816.01/26 : Telegram

The Minister in El Salvador (Curtis) to the Secretary of State


SAN SALVADOR, December 19, 1931–10 p. m.

[Received December 20—1:16 a. m.] 122. Your 70, December 18, 6 p. m. From Jefferson Caffery. I suggest that you send your proposed telegram immediately, tomorrow if possible. I find that unfortunately the better elements here are now supporting General Martínez because he offers for the moment a stable government and they greatly fear that any change in the situation might bring renewed disturbances.

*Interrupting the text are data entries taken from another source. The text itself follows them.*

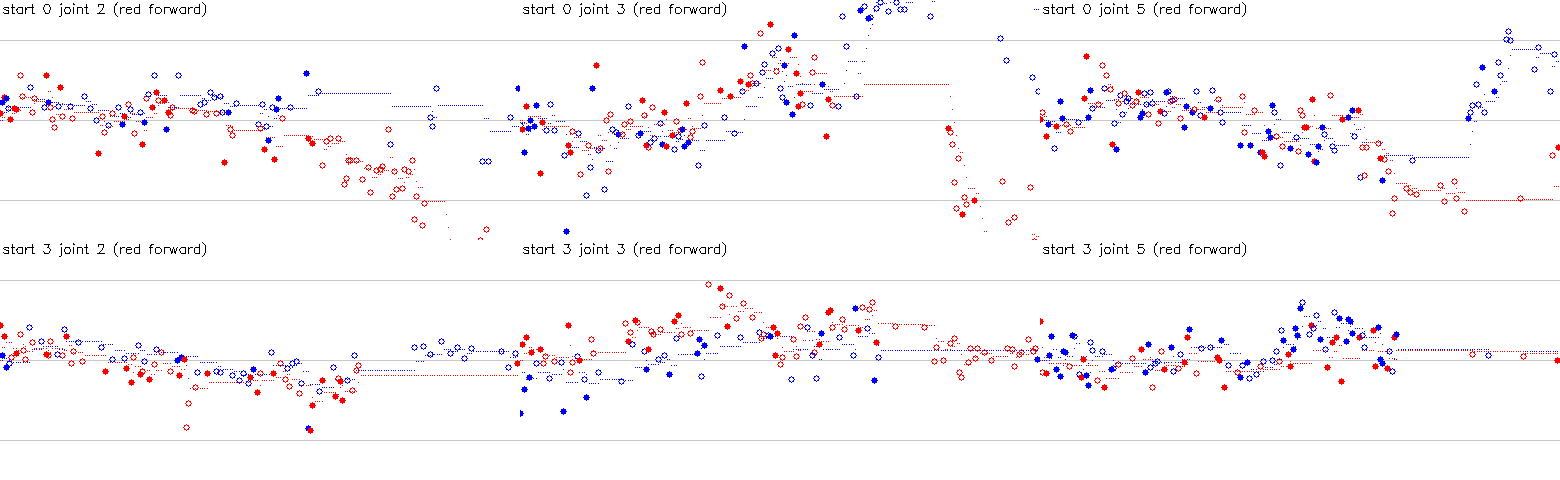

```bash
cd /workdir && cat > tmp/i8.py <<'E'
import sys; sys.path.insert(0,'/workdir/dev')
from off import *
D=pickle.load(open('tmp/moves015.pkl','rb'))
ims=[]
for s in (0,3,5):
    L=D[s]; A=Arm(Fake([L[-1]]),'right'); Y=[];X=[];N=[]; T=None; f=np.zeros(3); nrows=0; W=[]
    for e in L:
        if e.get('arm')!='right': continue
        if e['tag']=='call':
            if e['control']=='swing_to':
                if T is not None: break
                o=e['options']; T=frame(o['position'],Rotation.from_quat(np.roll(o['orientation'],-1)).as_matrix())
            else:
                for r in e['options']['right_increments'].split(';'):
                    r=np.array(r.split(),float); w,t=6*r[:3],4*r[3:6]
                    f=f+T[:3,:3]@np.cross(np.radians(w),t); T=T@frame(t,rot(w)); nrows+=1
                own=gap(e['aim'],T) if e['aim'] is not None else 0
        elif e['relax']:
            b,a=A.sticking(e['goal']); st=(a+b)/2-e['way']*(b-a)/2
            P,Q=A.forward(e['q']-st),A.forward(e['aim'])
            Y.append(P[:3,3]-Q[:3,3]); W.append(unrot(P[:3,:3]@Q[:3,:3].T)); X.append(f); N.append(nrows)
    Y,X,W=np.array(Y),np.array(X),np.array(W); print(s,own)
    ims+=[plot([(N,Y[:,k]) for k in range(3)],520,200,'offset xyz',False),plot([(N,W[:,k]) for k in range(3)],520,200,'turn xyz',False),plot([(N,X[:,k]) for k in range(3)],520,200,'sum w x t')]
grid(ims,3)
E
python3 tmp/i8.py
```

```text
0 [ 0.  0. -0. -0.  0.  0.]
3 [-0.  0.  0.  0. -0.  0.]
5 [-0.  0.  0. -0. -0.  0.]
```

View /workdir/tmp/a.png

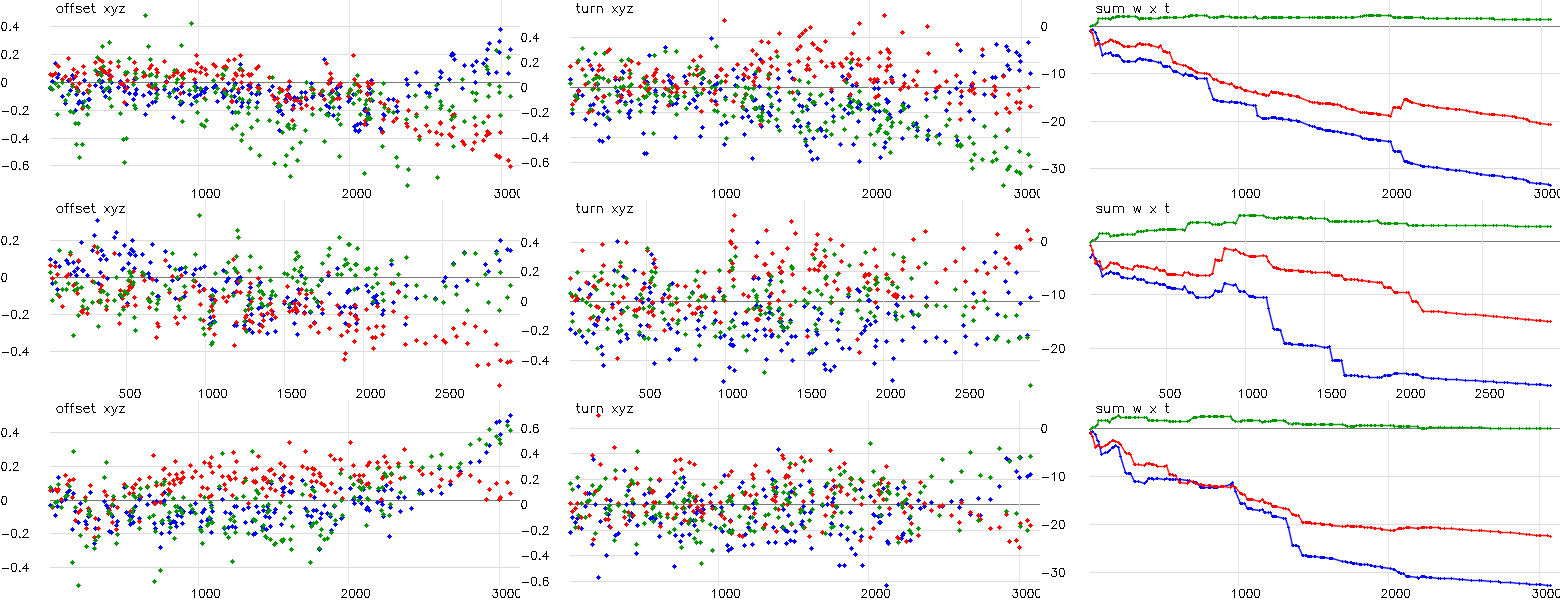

It is my feeling that I should proceed as quickly as possible to put into effect the plan we agreed on. [Caffery.]


816.01/27a: Telegram

The Secretary of State to the Chargé in Costa Rica (Werlich) 29

WASHINGTON, December 20, 1931–1 p. m. 42. After thorough consideration the Department has come to the conclusion that the regime headed by General Martínez is barred from recognition by the terms of Article 2 of the General Treaty of Peace and Amity of 1923. With reference to that Article it is clear (1) that General Martínez has come into power through a revolution and that the country has not been constitutionally reorganized by the freely elected representatives of the people; and (2) that even in the event of such constitutional reorganization General Martínez could not be recognized inasmuch as he held office as Minister of War within 6 months preceding the revolution.

The Department has stated on various occasions that the policy of the Government of the United States in its dealings with the Central American republics is to be guided by the principles established in the Treaty of 1923. The United States Government, therefore, will not recognize General Martínez as President of Salvador.

* The same on the same date to the diplomatic representatives in Guatemala (No. 36), Honduras (No. 94), and Nicaragua (No. 217).

The Department desires you immediately to advise orally the Government to which you are accredited of the position of the United States Government as set forth above, to say that the action of the Legation of the United States in Salvador will be guided thereby, and to express the hope that the Government to which you are accredited may see its way clear to instruct its diplomatic representative at San Salvador to follow a similar course, in order that the signatories of the 1923 Treaty and the United States may act in harmony and that the principles which the Central American States established in that Treaty may thus be made effective.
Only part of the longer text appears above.